Mais tous ces projets de toutes ces zones, à mon avis si c’était fait, c’est à peu près 100 mille emplois au moins. Déjà combien de personnes avaient commencé à préparer des dossiers ? Ensuite, c’est juridiquement dangereux. Quand le Directeur général des impôts et domaines dit dans sa circulaire aux conservateurs ne faites plus rien. Ils appartiennent tous au ministre des Finances. Mais pour ce qui concerne le travail de conservateur, il ne dépend de personne, mais de la loi. Et la loi 2011- 07 du 30 mars 2011 sur le droit de la propriétaire foncière est on ne peut plus clair. Aucun ministre ne peut lui donner une circulaire, a fortiori un directeur général. Les notaires savent que ce que je dis est vrai. Le conservateur n’a pas le droit, lorsqu’un acte a été régulièrement fait et qu’on vient le lui proposer aux fins de l’inscription foncière, de dire : ‘’j’ai des instructions de mon directeur général de ne pas le faire. Il sera condamné par la justice s’il y a un préjudice’’». Un pays ne peut progresser sans la loi. On corrige avec les lois, mais pas en les violant. En le faisant on fait pire. Personne, au Sénégal, n’a fait autant de critiques sur le foncier que moi. Jusqu’à sacrifier mon temps et mon cabinet pour faire une réforme et démissionner. Je fais partie de ceux qui se sont battus pendant deux ans au moins pour que les dernières lois du Président Macky Sall ne fassent pas autorité. Pour que le Conseil constitutionnel les annule. Pour que ceux qui sont aujourd’hui au pouvoir puissent participer aux élections et les gagner».
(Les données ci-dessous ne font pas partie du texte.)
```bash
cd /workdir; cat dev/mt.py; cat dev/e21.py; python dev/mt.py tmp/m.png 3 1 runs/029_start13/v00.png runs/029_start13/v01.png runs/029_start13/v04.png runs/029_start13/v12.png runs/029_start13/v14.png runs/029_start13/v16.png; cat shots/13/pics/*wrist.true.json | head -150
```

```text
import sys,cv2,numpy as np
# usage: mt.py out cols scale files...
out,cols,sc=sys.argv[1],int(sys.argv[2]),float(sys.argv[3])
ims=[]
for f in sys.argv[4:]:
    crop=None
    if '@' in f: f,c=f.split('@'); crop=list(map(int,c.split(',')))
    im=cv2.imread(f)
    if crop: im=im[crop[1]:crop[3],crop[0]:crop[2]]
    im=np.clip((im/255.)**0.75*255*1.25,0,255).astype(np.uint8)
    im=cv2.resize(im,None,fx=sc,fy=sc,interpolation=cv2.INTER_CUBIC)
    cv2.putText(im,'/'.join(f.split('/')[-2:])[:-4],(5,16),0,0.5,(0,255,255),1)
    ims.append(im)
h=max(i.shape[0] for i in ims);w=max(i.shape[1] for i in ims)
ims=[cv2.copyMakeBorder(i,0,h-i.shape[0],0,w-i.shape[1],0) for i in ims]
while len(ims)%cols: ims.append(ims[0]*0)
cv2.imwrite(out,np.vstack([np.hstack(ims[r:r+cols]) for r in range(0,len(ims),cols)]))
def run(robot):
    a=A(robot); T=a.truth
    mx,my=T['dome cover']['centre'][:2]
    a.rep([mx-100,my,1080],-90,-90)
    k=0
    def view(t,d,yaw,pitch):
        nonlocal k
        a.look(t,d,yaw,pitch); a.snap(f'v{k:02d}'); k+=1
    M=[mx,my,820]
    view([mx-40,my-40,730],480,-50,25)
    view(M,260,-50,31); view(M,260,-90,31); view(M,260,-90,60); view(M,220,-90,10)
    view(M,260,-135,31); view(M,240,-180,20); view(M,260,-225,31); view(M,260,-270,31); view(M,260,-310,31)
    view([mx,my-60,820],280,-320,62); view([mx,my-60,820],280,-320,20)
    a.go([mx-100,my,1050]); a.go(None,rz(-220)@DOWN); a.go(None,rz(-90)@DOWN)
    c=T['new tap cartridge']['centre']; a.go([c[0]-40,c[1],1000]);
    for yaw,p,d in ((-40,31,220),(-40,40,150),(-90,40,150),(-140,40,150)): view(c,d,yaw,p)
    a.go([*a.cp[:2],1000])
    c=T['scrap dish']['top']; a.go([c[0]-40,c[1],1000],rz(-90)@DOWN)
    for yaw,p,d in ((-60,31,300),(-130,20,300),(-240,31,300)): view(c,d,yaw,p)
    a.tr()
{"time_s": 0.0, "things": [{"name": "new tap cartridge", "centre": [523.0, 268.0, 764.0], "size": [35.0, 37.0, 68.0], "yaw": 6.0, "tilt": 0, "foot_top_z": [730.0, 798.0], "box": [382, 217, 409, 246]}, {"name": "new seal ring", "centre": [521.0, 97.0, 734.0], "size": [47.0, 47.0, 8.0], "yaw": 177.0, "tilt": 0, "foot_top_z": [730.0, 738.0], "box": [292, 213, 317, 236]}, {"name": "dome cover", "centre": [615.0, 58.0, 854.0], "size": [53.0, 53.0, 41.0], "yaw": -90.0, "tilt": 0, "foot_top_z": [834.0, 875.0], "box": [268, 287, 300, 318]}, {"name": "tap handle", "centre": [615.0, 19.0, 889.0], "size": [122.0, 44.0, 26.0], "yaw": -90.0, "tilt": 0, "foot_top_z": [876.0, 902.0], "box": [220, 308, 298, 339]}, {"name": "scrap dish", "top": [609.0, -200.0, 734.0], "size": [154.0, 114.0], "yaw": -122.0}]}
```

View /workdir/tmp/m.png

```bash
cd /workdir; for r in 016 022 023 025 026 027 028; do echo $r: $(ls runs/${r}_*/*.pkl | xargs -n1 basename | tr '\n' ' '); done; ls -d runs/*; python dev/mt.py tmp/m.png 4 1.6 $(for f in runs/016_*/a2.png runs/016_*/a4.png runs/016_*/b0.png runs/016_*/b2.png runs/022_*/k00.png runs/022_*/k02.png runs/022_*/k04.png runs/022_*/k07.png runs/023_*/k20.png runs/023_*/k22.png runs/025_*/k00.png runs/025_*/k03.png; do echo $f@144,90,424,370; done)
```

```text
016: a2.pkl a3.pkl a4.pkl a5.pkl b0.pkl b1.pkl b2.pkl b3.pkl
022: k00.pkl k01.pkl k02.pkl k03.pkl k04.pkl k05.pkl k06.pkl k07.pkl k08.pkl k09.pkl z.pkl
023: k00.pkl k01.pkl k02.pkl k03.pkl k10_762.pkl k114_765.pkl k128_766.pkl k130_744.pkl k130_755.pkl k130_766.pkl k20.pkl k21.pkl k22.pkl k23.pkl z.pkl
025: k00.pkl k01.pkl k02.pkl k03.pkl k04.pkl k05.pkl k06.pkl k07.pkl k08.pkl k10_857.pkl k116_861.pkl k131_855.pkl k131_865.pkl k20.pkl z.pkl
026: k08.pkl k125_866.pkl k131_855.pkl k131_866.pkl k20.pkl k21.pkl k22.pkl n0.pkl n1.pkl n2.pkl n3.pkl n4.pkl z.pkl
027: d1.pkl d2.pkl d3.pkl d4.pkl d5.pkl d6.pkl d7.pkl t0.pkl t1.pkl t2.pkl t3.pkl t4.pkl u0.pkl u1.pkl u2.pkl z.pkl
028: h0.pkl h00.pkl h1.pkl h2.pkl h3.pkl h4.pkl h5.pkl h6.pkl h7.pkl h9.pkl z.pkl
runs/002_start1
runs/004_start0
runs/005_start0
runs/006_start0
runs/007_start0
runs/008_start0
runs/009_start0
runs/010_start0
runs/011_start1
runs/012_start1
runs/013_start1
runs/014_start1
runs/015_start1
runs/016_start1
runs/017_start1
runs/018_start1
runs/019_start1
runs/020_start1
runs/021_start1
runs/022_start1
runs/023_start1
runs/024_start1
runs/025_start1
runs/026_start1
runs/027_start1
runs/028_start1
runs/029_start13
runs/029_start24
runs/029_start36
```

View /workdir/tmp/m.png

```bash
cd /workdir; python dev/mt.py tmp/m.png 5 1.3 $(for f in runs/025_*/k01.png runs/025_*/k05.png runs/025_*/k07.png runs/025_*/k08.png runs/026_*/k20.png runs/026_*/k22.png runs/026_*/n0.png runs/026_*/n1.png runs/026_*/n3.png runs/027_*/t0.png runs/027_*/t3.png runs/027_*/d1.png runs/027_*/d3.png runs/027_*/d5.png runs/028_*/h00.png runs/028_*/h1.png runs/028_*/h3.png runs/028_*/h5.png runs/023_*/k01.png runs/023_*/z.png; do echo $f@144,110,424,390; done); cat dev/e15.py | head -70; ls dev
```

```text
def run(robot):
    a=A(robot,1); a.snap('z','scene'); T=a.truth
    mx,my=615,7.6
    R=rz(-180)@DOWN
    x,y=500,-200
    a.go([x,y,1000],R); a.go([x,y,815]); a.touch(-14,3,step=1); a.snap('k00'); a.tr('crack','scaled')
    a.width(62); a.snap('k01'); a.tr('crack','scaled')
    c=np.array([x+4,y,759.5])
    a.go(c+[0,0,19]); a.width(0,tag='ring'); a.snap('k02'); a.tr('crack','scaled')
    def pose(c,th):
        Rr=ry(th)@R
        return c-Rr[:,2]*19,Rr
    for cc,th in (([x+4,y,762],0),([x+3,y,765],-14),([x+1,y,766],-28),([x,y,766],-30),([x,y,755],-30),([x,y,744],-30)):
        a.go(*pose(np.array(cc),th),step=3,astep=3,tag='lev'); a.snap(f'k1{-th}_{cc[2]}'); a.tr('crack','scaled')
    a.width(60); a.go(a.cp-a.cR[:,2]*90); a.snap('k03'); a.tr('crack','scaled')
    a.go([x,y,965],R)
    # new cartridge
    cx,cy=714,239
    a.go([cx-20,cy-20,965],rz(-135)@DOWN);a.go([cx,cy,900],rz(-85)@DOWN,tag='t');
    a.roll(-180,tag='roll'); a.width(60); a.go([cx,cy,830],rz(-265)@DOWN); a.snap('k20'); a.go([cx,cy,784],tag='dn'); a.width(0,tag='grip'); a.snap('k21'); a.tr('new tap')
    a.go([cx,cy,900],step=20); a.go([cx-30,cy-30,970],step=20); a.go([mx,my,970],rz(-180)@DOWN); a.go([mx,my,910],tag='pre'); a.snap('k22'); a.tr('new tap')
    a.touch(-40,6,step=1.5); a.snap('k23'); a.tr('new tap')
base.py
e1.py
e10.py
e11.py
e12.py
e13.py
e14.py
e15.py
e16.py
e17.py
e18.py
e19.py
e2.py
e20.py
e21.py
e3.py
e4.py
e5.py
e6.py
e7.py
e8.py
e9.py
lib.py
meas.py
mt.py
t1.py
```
«Sur le littoral, toute personne qui touche à une construction commet un délit»
«Le Président Diomaye a une bonne volonté. Mais ce n’est pas parce qu’on a une bonne volonté qu’on sait. Etre inspecteur des impôts et domaines ne veut pas dire qu’on a travaillé sur le foncier. Sur le littoral, entre le village et Ouakam et l’hôtel Terrou bi, on l’appelait le «Kakalam». A l’époque, ce n’était que des rochers. Il n’y avait pas de plage là-bas. Après la zone maritime, c’est la zone terrestre qui était titrée. Un titre foncier au nom de l’Etat qui donnait des baux. Des baux emphytéotiques où les gens construisaient des maisons. Parce qu’à l’époque le Sénégal n’était pas riche. Les fonctionnaires n’avaient pas de richesse. Les hommes d’affaires n’existaient presque pas. Toute personne qui avait une maison était heureuse. Maintenant, quand on s’enrichit un peu plus, on construit un immeuble. Donc, c’est sur un terrain qu’on a reçu légalement avec un titre foncier donné par l’Etat. Et puis on vous donne une autorisation de construire légalement. Quiconque touche votre construction commet un délit au sens du Code pénal sénégalais».
«Ils sont jeunes, il faut les aider»
«Le rôle de la gendarmerie, c’est de contribuer à assurer l’ordre public. Lorsque la police ou la gendarmerie voit une infraction, si c’est en flagrant délit d’infraction grave, elle peut vous arrêter, vous amener chez le procureur de la République, qui vous fait juger. Mais, il a été créé au Sénégal, une direction spéciale rattachée au ministère des Forces armées qu’on appelle Dscos (Direction de la surveillance et du contrôle de l’occupation du sol). Mais on lui demande de recevoir les plaintes et dénonciations et de faire des enquêtes, conformément aux lois et règlements en vigueur et on lui dit que la direction peut être mise en mouvement sur ordre de Monsieur Le Président de la République, du ministre des Forces armées ou sur demande des autres ministères et administrations. En termes clairs, elle n’a pas le droit d’arrêter une construction de qui que ce soit. Je l’affirme, c’est ma thèse. L’arrêt des travaux est une atteinte à la propriété. Si tout est régulier dans les papiers, vous avez porté atteinte à la propriété de quelqu’un, vous avez porté atteinte à la Constitution du Sénégal. On continue de considérer nos présidents comme des propriétaires du pays. Récemment, j’ai vu ceux qui avaient participé aux Assises nationales réclamer l’application des conclusions. Il faut reconsidérer, remodeler les pouvoirs du président de la République. Le président est mon président, nous avons voté pour lui. Ils sont jeunes, nous devons les aider. Mais, aider son président, ce n’est pas faire comme ça. Tout le monde l’a fait avec Macky Sall jusqu’à ce qu’il saute. Je ne suis pas ce genre d’homme. Si je veux aider quelqu’un, je lui montre la voie. Notre rôle, c’est de montrer actuellement la voie au président de la République.